La gravedad de la complejidad en las interfaces digitales

Fuentes: Gravity is worth asking about.

El diseñador conocido como Unsung reflexiona sobre cómo la complejidad se acumula de forma inadvertida en las interfaces digitales, retomando ideas del periodista John Gruber sobre el crecimiento de la publicidad en productos de Apple, como la App Store, Apple News y, potencialmente, Apple Maps. La entrada rescata un intercambio de 2007 entre Bob Keefe y Steve Jobs: ante la pregunta de por qué los Mac no llevan adhesivos del programa Intel Inside, Jobs respondió con ironía: «Preferimos nuestros propios adhesivos».
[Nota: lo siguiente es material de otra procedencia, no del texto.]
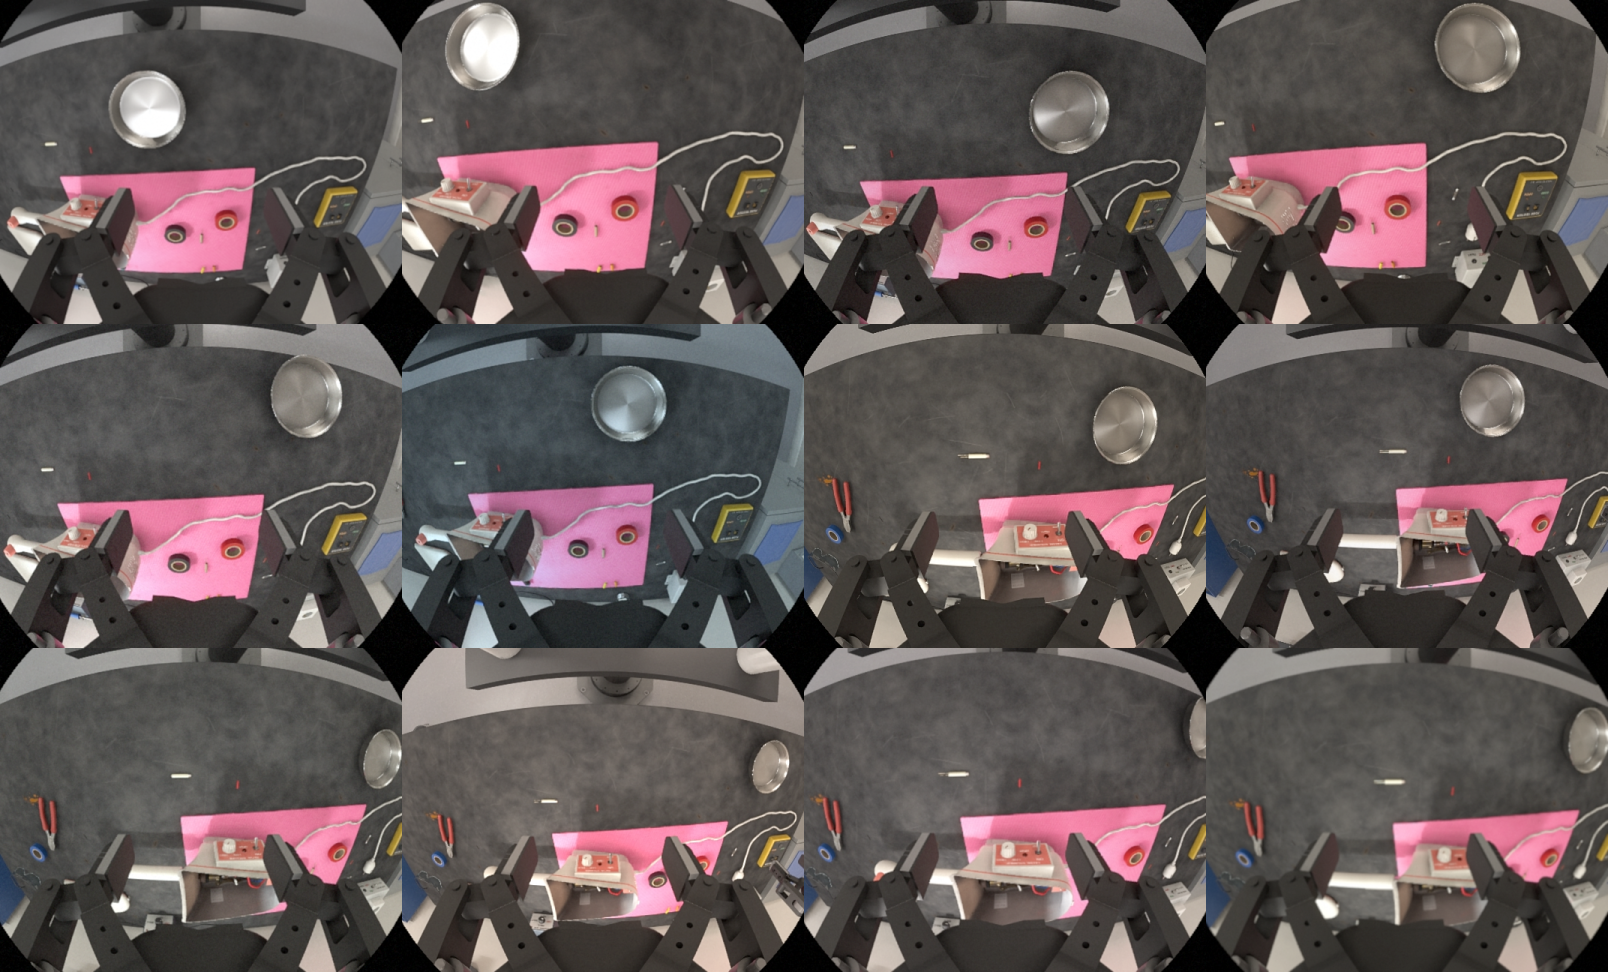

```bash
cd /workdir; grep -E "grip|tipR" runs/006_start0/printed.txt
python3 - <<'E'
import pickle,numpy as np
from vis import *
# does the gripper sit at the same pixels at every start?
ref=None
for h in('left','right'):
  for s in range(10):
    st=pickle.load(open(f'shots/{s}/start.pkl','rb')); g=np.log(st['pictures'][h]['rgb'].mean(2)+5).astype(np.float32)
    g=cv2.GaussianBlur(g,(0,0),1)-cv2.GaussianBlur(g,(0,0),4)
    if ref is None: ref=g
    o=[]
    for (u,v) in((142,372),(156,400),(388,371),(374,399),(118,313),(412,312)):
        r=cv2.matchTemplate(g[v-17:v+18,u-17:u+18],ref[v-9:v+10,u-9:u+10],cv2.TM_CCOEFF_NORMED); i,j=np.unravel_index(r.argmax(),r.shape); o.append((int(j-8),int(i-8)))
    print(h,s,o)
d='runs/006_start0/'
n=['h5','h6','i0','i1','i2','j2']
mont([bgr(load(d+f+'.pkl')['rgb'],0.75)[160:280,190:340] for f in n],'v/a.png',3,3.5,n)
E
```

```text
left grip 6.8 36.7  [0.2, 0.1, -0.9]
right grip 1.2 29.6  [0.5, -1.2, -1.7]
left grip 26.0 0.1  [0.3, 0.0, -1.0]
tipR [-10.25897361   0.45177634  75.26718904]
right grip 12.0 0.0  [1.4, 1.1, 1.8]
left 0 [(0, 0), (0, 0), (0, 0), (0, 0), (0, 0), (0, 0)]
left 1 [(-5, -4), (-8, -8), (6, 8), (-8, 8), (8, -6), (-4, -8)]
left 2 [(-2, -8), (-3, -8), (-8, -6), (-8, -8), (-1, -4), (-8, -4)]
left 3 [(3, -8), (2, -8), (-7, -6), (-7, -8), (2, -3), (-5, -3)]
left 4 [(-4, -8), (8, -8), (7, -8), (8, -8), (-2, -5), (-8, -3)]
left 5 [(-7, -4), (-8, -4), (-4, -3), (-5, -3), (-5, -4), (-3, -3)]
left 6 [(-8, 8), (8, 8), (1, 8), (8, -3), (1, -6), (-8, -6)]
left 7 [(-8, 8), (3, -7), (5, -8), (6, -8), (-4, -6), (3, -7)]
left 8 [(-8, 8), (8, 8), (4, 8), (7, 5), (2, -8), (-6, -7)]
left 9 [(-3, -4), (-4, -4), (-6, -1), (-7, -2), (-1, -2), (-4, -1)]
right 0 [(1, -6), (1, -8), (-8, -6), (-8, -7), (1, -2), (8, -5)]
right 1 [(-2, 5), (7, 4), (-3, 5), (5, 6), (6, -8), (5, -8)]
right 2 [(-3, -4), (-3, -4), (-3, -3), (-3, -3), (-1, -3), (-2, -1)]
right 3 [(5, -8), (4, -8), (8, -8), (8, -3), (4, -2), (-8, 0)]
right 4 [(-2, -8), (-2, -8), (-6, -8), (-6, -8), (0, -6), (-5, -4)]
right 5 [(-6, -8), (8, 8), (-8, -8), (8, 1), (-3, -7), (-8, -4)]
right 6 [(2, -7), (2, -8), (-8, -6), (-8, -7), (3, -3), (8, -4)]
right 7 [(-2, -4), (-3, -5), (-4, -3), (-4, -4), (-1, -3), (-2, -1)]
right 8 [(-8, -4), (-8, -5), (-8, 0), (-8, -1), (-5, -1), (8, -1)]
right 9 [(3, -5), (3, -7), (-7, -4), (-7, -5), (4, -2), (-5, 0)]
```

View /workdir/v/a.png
A partir de ahí, el texto expone una regla implícita de diseño: en las interfaces no existe una posición intermedia. Aceptar un solo ajuste, una sola excepción o un solo atajo abre la puerta a una cascada imparable de añadidos. Ejemplos concretos ilustran el fenómeno: el menú contextual de Chrome pasó de una bifurcación entre nueva ventana y nueva pestaña a tres alternativas, y la herramienta de captura de pantalla de iOS amplió sus opciones de guardar o borrar a cinco opciones que el usuario debe evaluar cada vez.

La clave, según el autor, está en la naturaleza infinitamente extensible del software: siempre se puede añadir un botón más, hacer un elemento más pequeño o agregar una barra de desplazamiento. Las malas decisiones, además, funcionan como código reutilizable y crean precedentes difíciles de revertir. Por eso resulta imprescindible contar en los equipos con personas capaces de imponer límites de manera deliberada y decir, como Jobs, que no se añadirá ese elemento. Un razonamiento aplicable tanto a la publicidad intrusiva como al crecimiento desordenado de funciones.